A moça ia gritar comigo. 

Eu sei que ia.

Eu ia explicar que estava com fome. 

Iria convencê-la.

Mas Tia Sorriso apareceu do meu lado.

Não me pergunte como, leitor, mas Tia Sorriso, a diretora da 333, colocou a mão macia em meu ombro e com um sorriso solidário, disse para a Moça:

— Tudo bem, eu pago.

E abriu sua carteira gentilmente.

Leitor, a Moça do Balcão, que antes estava furiosa e comeria meu fígado, virou a gentiliza em pessoa. Abriu um sorriso tão largo e pegou o pão de queijo com tanto amor que eu até olhei para a Tia Sorriso confusa.

Esse, leitor, foi o pão de queijo mais gostoso da minha vida.

Logo, na quarta-feira, voltei para a fila, dessa vez com dinheiro, e pedi para a Moça do Balcão um pão de queijo. 

Assim que ela me viu, abriu um sorriso de orelha a orelha.

Até olhei em volta para ter certeza que a Tia Sorriso não estava por lá.

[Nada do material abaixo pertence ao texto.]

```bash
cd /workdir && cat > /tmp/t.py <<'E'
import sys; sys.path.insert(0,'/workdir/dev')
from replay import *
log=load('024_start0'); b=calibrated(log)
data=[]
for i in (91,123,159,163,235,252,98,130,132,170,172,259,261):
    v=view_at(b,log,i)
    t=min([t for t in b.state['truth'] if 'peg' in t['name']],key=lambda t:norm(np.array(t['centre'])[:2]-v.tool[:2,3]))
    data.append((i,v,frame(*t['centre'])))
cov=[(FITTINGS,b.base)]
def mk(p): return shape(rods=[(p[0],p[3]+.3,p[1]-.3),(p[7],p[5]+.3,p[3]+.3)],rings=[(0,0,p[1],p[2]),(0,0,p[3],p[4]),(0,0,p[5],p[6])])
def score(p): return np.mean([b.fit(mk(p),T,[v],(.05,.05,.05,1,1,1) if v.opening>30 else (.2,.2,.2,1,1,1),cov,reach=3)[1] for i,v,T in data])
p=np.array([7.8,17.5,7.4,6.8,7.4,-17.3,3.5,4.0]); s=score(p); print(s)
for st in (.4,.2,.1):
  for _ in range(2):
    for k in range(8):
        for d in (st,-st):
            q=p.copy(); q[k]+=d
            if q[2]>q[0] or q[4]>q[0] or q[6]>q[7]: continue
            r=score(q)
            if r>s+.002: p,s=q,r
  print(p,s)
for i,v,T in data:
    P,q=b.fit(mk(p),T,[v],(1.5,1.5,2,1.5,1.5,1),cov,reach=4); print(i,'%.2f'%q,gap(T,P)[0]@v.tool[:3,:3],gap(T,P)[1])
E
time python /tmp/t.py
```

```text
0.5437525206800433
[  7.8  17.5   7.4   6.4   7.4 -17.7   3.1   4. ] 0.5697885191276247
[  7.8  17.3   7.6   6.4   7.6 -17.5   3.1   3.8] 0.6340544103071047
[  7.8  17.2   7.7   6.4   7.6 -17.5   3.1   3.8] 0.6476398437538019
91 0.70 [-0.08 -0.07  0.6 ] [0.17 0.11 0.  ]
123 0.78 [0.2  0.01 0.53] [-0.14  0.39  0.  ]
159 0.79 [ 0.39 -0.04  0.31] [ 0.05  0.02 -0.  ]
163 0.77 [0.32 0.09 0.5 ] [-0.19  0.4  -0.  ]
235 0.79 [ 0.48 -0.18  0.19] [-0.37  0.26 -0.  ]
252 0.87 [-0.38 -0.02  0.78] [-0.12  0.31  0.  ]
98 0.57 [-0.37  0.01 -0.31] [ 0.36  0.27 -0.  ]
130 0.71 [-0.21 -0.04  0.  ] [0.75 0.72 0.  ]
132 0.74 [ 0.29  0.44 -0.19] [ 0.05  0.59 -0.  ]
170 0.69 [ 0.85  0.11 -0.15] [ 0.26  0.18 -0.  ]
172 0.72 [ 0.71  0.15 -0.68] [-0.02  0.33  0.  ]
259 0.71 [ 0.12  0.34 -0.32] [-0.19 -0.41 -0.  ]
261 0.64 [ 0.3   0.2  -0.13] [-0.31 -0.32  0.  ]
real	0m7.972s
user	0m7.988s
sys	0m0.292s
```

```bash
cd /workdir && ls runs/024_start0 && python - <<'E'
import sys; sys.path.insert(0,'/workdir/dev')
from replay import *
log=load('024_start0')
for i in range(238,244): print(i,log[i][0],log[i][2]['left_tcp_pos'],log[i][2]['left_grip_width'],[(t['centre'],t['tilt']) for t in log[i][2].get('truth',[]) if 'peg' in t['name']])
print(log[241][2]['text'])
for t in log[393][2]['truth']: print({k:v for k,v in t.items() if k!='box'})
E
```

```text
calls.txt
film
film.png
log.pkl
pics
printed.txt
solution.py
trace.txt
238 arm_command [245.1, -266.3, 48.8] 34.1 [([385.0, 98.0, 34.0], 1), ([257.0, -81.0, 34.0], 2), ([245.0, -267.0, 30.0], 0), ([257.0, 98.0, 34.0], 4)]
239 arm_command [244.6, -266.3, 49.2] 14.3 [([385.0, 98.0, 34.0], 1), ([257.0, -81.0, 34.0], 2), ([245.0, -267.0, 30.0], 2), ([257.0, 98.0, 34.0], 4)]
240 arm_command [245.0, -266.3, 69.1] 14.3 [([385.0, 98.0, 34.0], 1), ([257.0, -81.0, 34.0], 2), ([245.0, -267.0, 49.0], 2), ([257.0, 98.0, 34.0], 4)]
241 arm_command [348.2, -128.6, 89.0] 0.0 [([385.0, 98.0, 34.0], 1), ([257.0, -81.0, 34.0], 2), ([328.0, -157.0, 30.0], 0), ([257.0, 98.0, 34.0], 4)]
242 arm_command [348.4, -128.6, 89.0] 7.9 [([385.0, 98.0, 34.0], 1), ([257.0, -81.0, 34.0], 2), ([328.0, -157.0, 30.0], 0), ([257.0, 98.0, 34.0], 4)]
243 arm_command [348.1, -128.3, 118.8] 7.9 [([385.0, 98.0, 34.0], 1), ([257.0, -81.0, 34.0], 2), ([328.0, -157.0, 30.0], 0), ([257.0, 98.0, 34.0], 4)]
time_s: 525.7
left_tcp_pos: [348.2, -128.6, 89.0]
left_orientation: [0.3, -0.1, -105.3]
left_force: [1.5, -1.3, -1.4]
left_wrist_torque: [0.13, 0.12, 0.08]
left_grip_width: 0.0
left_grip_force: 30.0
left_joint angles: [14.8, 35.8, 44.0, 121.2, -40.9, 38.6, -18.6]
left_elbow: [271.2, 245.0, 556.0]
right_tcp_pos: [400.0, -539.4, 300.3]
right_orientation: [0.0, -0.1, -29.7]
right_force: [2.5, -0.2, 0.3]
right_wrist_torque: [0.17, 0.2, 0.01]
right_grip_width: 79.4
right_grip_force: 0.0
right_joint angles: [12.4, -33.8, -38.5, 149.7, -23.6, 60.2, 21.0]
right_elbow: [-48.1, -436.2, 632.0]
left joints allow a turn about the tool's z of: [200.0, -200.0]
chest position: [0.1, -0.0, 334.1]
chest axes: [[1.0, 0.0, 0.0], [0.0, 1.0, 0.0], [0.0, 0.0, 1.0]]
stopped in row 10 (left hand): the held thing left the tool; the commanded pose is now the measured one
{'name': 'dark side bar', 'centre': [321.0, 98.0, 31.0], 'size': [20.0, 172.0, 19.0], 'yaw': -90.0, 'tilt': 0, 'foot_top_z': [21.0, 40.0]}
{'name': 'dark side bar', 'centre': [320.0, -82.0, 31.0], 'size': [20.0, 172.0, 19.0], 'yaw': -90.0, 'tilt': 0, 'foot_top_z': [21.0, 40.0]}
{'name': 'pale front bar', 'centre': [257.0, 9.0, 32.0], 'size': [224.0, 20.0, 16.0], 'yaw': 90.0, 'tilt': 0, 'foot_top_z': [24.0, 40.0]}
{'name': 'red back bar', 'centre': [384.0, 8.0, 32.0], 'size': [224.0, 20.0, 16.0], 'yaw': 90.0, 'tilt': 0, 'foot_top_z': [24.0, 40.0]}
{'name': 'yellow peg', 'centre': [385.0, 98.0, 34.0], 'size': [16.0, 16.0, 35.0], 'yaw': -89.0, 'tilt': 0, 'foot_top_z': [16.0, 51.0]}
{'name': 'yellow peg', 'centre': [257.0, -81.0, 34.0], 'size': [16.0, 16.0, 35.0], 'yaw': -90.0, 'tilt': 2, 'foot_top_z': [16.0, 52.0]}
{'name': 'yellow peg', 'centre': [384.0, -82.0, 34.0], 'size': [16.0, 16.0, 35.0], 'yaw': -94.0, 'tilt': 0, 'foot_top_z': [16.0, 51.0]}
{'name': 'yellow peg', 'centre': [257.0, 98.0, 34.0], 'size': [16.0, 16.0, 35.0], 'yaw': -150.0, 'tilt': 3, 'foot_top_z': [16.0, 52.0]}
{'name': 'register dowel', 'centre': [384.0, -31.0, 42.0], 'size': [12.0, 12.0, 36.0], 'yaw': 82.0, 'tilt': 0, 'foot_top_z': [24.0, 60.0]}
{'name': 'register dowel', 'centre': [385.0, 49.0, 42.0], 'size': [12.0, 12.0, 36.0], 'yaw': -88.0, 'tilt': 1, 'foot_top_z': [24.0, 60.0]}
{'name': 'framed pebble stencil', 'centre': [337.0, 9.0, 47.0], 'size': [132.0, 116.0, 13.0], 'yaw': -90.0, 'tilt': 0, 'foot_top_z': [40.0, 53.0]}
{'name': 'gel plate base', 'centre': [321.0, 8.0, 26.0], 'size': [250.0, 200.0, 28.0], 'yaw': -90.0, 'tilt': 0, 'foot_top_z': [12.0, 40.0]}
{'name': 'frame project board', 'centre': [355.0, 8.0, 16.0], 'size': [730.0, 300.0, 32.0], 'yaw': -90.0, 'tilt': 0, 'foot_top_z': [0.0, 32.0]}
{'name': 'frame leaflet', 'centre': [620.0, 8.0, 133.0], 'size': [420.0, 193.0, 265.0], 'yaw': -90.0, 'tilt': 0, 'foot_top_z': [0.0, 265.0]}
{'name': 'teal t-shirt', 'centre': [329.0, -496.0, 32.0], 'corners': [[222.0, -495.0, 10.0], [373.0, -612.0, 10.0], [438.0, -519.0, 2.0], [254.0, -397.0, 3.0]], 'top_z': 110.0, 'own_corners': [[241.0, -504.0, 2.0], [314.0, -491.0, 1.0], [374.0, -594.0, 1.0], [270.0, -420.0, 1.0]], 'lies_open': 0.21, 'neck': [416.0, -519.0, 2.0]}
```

Só tinha eu e as crianças remelentas.

Fiz um manejo para pegar. 

Juro que fiz. 

Mas a Moça do Balcão apenas balançou a cabeça e com os olhos brilhando disse:

— Não precisa. Você não precisa. 

E me entregou o pão de queijo com todo o carinho. Leitor, ela me deu o pão de queijo com tanto amor que eu só pude sorrir e aceitar.

Eu sorri e aceitei.

Voltei lá na segunda-feira.

O mesmo aconteceu. 

E na quarta.

E na segunda de novo.

Saí da Cultura aos 16 anos. 

Durante 10 anos usei o emprego da Tia Sorriso para comer o pão de queijo de graça.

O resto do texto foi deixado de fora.